“Vive el presente”: Una frase para hacernos tragar una mentira

Por Edwin Gamboa, fundador Caja Nagra

“Vive el presente”, nos susurran las publicaciones con fotos de atardeceres, tipografía cursi y hashtags como #Gratitud o #Mindfulness. Es el consejo más barato y más caro al mismo tiempo: barato, porque lo repiten como paporreta sin entenderlo; caro, porque en el Perú, vivir el presente puede costarte el trabajo, la salud, la paciencia o la vida. Y es que, en esta tierra donde cada día se supera en absurdos, vivir el presente es un acto de heroísmo o, peor aún, de resignación. Porque aquí el presente no es precisamente un spa con velas aromáticas: es más bien una montaña rusa sin frenos conducida por políticos miopes.

“Vive el presente”, te dicen, como si el presente fuera digno de enmarcar. Pero ¿cómo se vive el presente en un país donde cada mañana amanece con un nuevo escándalo político?. Sales de tu casa y, mientras te comes tu pan con mantequilla, el noticiero te anuncia que otro congresista fue pillado blindando a su “hermano del alma”, que la presidenta no sabe dónde está parada, o que algún ministro acaba de renunciar en pleno TikTok. Vivir el presente aquí significa desayunar un menú de indignación constante.

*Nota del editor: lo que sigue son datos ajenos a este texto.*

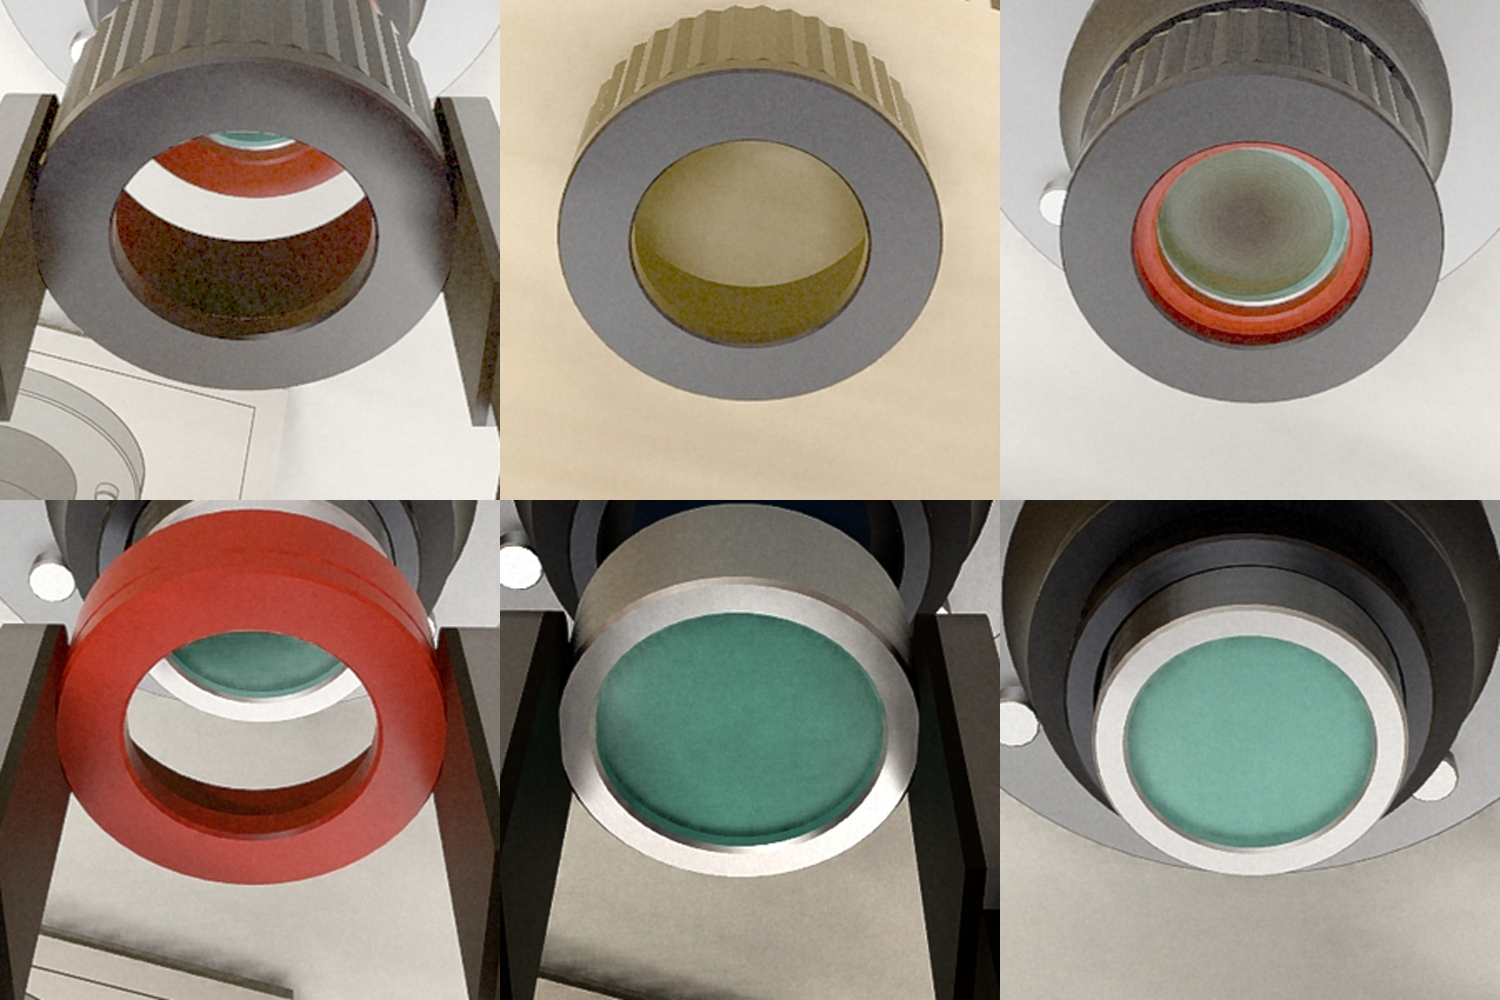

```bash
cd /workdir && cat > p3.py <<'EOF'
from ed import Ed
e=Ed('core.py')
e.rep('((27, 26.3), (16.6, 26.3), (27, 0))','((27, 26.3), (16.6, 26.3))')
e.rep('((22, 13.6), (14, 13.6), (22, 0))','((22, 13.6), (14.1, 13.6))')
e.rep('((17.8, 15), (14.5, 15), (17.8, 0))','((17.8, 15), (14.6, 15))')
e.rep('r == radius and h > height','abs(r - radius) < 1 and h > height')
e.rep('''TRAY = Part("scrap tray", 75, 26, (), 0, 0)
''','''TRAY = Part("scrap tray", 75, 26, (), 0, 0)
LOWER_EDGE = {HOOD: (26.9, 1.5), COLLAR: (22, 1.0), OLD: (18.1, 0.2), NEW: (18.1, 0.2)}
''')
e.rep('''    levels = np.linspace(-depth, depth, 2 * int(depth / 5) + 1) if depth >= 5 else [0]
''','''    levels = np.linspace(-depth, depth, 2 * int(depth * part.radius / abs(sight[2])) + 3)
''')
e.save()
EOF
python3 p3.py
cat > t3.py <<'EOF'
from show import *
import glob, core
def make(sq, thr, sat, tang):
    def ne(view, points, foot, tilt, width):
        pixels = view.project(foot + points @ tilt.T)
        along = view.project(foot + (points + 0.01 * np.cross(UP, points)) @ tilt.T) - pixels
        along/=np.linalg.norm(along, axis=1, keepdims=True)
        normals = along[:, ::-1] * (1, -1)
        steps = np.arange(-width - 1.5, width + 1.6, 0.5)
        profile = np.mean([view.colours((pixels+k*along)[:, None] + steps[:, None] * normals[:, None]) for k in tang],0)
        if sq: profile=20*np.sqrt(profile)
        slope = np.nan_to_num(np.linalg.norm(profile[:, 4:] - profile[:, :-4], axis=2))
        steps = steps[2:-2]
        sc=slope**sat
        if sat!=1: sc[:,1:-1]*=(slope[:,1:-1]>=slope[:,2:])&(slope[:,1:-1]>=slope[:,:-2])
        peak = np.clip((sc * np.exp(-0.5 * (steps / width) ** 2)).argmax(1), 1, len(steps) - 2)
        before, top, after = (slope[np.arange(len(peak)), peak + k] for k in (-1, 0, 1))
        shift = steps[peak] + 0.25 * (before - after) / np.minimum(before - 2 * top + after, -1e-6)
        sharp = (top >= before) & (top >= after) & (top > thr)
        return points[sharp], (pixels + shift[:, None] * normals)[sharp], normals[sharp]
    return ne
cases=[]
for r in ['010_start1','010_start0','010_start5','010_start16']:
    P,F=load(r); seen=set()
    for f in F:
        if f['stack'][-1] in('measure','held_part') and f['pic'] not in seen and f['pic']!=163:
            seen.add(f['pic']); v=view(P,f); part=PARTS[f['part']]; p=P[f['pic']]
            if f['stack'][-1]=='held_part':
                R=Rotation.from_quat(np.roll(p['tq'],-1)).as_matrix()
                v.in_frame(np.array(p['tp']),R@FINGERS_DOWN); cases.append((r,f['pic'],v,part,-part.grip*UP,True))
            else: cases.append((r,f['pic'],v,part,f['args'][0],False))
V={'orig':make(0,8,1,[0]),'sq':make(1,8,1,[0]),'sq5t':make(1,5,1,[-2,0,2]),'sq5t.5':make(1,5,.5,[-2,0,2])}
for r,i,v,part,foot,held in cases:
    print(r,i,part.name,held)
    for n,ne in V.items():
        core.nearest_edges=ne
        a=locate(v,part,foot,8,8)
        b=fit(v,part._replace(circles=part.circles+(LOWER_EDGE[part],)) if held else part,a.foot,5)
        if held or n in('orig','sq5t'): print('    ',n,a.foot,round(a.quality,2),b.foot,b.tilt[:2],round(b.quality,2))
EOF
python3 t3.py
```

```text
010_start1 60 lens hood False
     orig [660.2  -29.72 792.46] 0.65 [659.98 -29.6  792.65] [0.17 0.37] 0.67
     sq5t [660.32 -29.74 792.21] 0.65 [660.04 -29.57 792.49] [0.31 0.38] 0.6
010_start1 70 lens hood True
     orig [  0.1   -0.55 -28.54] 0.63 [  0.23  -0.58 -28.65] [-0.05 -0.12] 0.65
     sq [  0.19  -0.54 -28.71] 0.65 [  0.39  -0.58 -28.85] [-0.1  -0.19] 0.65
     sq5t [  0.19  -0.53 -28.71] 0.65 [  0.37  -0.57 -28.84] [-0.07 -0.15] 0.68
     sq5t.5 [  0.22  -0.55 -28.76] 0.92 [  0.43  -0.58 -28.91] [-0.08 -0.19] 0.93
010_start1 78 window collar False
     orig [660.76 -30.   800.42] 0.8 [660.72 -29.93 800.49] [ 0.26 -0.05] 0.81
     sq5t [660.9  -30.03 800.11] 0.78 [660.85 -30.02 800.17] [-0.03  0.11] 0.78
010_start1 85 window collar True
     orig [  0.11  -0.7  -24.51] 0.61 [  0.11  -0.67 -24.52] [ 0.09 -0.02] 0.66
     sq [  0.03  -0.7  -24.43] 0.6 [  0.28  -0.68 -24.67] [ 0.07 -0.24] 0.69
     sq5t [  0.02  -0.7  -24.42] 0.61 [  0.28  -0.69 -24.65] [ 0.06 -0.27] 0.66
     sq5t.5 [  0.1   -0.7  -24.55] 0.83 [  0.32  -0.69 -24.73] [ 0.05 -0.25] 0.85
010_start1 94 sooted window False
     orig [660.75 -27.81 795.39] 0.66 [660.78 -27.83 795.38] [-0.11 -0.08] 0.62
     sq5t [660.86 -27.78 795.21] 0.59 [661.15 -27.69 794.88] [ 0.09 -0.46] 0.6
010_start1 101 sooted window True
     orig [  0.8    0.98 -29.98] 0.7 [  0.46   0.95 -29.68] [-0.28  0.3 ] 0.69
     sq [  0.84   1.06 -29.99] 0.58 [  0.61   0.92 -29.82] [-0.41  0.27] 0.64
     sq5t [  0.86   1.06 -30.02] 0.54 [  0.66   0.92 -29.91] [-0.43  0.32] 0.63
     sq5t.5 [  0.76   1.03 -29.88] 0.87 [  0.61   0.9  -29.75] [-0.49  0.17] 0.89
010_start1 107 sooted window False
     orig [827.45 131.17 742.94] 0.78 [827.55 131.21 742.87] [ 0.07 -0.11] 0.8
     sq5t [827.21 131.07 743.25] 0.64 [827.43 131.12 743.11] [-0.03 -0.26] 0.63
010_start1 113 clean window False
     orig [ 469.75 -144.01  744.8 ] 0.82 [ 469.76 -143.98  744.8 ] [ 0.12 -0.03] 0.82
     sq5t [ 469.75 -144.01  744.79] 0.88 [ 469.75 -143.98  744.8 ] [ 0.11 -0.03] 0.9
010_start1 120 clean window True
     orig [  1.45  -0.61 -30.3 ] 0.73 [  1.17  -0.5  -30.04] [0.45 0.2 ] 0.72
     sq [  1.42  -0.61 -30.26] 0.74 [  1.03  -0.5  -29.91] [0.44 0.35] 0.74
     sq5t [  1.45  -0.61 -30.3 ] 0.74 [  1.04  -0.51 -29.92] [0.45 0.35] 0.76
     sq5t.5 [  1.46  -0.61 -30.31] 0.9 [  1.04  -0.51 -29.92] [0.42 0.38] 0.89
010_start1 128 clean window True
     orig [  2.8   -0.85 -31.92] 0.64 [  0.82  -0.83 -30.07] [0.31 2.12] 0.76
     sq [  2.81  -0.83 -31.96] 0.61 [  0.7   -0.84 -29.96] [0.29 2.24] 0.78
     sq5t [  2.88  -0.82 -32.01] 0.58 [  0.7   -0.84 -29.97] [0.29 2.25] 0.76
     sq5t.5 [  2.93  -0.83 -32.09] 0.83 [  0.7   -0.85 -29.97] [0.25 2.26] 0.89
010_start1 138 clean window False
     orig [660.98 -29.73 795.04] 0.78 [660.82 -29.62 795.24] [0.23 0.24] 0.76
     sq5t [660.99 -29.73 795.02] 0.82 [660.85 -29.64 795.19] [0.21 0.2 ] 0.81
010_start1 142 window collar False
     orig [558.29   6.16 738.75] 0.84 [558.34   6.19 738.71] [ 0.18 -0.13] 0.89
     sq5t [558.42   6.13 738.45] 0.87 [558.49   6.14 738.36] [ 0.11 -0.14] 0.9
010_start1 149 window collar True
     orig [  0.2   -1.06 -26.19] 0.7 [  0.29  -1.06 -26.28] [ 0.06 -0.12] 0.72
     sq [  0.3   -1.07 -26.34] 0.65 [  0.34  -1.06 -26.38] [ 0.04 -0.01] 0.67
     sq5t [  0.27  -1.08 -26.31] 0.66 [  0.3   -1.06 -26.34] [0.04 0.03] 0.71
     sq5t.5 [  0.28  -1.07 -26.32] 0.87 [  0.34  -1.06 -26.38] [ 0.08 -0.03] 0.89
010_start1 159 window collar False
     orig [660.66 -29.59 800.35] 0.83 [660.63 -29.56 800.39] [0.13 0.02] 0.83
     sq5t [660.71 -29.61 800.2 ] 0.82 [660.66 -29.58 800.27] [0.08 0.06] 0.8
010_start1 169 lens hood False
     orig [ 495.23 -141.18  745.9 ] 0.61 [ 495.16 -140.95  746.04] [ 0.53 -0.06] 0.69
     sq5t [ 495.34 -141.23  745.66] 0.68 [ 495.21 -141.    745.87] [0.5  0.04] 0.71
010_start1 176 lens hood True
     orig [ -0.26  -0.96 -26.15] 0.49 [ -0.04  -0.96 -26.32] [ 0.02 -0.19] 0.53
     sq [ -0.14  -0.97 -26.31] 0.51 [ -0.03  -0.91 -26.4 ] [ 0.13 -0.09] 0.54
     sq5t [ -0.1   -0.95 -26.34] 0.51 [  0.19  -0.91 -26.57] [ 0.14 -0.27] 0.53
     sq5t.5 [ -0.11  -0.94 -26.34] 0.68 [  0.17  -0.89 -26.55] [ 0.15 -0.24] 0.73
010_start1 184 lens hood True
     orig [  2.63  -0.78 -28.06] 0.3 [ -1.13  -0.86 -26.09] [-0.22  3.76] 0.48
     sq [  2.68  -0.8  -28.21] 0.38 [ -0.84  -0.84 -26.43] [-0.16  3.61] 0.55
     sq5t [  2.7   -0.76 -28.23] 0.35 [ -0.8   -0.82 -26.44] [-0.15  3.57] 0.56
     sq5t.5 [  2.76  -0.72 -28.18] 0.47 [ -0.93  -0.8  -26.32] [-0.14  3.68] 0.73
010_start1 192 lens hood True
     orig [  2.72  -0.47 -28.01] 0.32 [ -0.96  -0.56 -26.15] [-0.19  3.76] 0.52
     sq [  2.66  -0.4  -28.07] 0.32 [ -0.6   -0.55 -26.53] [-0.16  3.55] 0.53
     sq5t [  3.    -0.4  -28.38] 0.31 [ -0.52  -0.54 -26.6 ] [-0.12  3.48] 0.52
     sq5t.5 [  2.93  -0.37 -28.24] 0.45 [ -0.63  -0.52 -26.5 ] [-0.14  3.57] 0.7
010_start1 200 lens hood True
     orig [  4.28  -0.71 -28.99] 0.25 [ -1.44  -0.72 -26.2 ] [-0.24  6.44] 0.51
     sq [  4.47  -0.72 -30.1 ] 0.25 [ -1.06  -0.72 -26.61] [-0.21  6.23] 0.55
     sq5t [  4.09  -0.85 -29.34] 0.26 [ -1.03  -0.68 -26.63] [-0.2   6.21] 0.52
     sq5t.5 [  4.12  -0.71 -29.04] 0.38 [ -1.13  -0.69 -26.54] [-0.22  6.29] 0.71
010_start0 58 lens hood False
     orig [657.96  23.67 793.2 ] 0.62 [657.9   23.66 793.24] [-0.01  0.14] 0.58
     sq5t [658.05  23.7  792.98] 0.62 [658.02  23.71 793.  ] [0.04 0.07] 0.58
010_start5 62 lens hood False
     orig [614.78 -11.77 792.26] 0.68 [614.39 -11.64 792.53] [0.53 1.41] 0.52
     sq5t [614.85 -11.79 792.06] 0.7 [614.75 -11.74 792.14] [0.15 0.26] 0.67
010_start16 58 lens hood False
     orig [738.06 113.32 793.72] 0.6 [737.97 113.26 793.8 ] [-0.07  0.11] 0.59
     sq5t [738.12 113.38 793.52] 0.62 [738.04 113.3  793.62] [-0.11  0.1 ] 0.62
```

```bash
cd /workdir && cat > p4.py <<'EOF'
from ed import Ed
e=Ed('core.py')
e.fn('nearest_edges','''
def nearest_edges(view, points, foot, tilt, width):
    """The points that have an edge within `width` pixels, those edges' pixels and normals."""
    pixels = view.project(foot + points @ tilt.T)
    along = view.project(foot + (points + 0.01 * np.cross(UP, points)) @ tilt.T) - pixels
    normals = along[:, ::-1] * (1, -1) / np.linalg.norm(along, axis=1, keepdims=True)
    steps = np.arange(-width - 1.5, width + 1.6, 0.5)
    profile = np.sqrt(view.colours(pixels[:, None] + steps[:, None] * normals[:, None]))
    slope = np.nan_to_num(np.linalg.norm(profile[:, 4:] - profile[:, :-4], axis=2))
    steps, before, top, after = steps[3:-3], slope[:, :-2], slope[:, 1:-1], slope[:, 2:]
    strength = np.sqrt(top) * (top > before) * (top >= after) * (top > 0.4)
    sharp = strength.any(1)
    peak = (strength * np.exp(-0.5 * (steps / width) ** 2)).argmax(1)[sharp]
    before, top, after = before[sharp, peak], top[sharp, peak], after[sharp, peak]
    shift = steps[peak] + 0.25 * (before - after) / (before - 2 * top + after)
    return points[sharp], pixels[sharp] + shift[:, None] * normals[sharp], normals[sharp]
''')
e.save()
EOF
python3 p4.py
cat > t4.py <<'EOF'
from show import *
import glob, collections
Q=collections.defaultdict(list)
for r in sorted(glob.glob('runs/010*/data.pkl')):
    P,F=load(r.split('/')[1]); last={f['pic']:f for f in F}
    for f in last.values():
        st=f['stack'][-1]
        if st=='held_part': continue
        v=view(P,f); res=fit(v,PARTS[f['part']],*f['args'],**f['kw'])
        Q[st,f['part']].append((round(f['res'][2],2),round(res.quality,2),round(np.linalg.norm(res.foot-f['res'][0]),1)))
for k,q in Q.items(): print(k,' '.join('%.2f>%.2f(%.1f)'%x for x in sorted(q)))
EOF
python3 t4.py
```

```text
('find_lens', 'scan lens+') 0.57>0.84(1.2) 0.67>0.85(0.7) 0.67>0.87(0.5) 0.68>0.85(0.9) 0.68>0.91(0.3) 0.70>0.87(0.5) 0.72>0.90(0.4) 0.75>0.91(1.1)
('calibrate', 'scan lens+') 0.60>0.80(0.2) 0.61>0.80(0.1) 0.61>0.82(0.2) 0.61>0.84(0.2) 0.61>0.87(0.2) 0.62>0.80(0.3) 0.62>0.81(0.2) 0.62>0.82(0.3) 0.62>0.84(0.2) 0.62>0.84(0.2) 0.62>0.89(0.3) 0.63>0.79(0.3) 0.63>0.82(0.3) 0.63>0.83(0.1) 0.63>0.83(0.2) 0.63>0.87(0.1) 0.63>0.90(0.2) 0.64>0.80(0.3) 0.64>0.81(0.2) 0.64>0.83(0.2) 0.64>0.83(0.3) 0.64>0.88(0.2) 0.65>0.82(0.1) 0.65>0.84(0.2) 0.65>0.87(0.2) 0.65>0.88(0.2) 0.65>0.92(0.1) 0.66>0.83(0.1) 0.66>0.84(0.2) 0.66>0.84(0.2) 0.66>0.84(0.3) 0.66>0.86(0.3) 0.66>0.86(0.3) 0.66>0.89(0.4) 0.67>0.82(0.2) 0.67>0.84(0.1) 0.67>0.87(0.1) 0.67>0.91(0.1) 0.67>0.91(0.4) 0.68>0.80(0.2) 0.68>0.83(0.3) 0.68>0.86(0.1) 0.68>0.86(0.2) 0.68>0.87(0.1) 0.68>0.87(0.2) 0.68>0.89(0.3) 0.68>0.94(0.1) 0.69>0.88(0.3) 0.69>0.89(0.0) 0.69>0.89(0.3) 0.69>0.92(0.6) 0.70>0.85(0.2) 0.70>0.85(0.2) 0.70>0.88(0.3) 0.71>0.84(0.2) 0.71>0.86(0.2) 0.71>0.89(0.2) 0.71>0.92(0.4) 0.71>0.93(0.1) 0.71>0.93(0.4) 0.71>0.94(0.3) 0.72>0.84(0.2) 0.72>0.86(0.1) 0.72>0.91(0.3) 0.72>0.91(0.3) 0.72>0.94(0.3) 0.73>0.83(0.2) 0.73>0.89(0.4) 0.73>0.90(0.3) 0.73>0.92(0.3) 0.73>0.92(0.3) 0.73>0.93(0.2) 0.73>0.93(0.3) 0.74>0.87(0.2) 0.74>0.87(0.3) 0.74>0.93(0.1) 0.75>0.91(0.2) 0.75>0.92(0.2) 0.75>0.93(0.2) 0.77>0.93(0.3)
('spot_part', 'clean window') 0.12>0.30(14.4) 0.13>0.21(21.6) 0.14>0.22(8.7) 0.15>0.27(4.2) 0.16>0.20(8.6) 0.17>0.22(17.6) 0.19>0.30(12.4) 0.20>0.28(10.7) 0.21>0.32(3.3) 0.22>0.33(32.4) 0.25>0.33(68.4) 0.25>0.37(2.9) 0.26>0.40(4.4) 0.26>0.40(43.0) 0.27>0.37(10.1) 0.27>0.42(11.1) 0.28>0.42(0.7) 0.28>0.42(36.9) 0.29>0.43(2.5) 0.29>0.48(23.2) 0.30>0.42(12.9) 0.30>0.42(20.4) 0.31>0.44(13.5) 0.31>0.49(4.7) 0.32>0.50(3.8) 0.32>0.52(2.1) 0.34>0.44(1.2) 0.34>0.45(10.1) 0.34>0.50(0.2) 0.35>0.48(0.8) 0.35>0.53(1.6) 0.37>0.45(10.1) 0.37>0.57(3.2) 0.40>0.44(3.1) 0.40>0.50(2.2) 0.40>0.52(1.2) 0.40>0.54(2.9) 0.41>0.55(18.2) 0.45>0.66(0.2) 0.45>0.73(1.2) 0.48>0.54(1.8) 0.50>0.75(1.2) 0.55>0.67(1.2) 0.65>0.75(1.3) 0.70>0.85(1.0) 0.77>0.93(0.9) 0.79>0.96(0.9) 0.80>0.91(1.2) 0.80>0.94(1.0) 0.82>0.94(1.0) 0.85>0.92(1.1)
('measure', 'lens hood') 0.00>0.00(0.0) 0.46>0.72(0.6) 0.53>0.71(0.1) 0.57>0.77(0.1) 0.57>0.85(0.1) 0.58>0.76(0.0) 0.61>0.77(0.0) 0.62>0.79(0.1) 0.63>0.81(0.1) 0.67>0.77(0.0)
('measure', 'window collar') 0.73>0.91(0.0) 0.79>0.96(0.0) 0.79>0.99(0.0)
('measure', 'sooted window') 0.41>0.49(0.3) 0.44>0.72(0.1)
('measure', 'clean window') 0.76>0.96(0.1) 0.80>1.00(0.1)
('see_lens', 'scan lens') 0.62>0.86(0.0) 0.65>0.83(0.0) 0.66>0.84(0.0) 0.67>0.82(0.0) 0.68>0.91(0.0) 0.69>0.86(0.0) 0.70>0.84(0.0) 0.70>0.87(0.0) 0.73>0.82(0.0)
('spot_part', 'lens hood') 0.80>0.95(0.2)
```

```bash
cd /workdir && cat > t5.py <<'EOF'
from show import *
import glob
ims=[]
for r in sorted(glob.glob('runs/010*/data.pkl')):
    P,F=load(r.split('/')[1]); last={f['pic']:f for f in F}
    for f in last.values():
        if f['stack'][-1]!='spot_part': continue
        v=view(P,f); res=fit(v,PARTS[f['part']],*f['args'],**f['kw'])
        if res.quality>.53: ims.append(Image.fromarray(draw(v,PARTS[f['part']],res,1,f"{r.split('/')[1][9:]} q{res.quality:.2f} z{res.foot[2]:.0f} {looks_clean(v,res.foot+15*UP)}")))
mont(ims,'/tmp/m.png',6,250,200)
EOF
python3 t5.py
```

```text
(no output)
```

En seguridad ciudadana, vivir el presente es un deporte extremo. Sales con celular y esperanza, pero vuelves con trauma y denuncia policial. Aquí “vive el presente” significa mirar para todos lados, caminar rápido, desconfiar de cada sombra y rogar que hoy no sea tu día de suerte… para los delincuentes. Y si algo pasa, siempre está la frase mágica: “la policía está investigando”. En un futuro incierto, claro. Mientras tanto, vive el presente.

En el transporte público, “vive el presente” es una tortura zen. Porque nada te conecta más con el “aquí y ahora” que estar parado en un bus, aplastado contra desconocidos, sudando mientras el chofer escucha reguetón a todo volumen. Aquí, mindfulness no es meditar: es sobrevivir a cada bache, cada frenazo y cada cobrador que grita “¡Avanza, chofer!”. Sí, vivimos el presente… y quisiéramos no estarlo haciendo.

¿Y en salud?. Vivir el presente es estar en una cola de madrugada para conseguir una cita médica que te darán para dentro de tres meses. Es esperar sentado en una banca rota mientras la enfermera repite que “no hay reactivos”. Es preguntarte si sobrevivirás lo suficiente para alcanzar el dichoso turno. Aquí, el presente no se vive: se padece. Y si reclamas, te dicen: “tranquilo, respira. Vive el presente”. Claro, como si la respiración profunda curara el cáncer o cerrara heridas de bala.

En educación, “vive el presente” significa niños y adolescentes que empiezan clases en aulas improvisadas, sin materiales y sin profesores. Significa miles de jóvenes que estudian para un futuro que nunca llega porque el presente los obliga a trabajar para sobrevivir. Pero oye, “vive el presente”, repiten. Qué gran consejo… siempre que no seas el estudiante que camina horas para llegar a su escuela sin luz ni agua.

Y mientras tanto, los políticos también se cuelgan de la frase. “Vive el presente”, dicen, mientras legislan para ellos mismos y blindan a sus compadres. Porque para ellos, el presente está más que asegurado: sueldos altos, viáticos generosos y blindaje legislativo. Ellos sí que viven el presente… a todo lujo.

“Vive el presente” se ha convertido en un placebo colectivo para hacernos tragar la mediocridad institucional y la injusticia cotidiana. Sirve para callar protestas, para maquillar la ineficiencia, para convencernos de que resignarnos es una virtud. En lugar de construir un presente digno, nos venden la idea de aceptarlo tal cual, como si la indignación fuera mala educación y la esperanza de cambio, una locura.

Reflexión final
Quizás ha llegado la hora de reinterpretar la frase. No se trata de ignorar el presente, sino de exigir que sea vivible. De luchar para que no sea solo sobrevivencia. De no tragarnos discursos de conformismo mientras otros se enriquecen saqueando el futuro. Porque, sí, hay que vivir el presente… pero también hay que construirlo. Y en este país, eso significa denunciar, exigir, resistir. Porque si no hacemos nada, nuestro presente seguirá siendo ese lugar oscuro y precario donde solo los poderosos viven… y los demás, apenas sobreviven.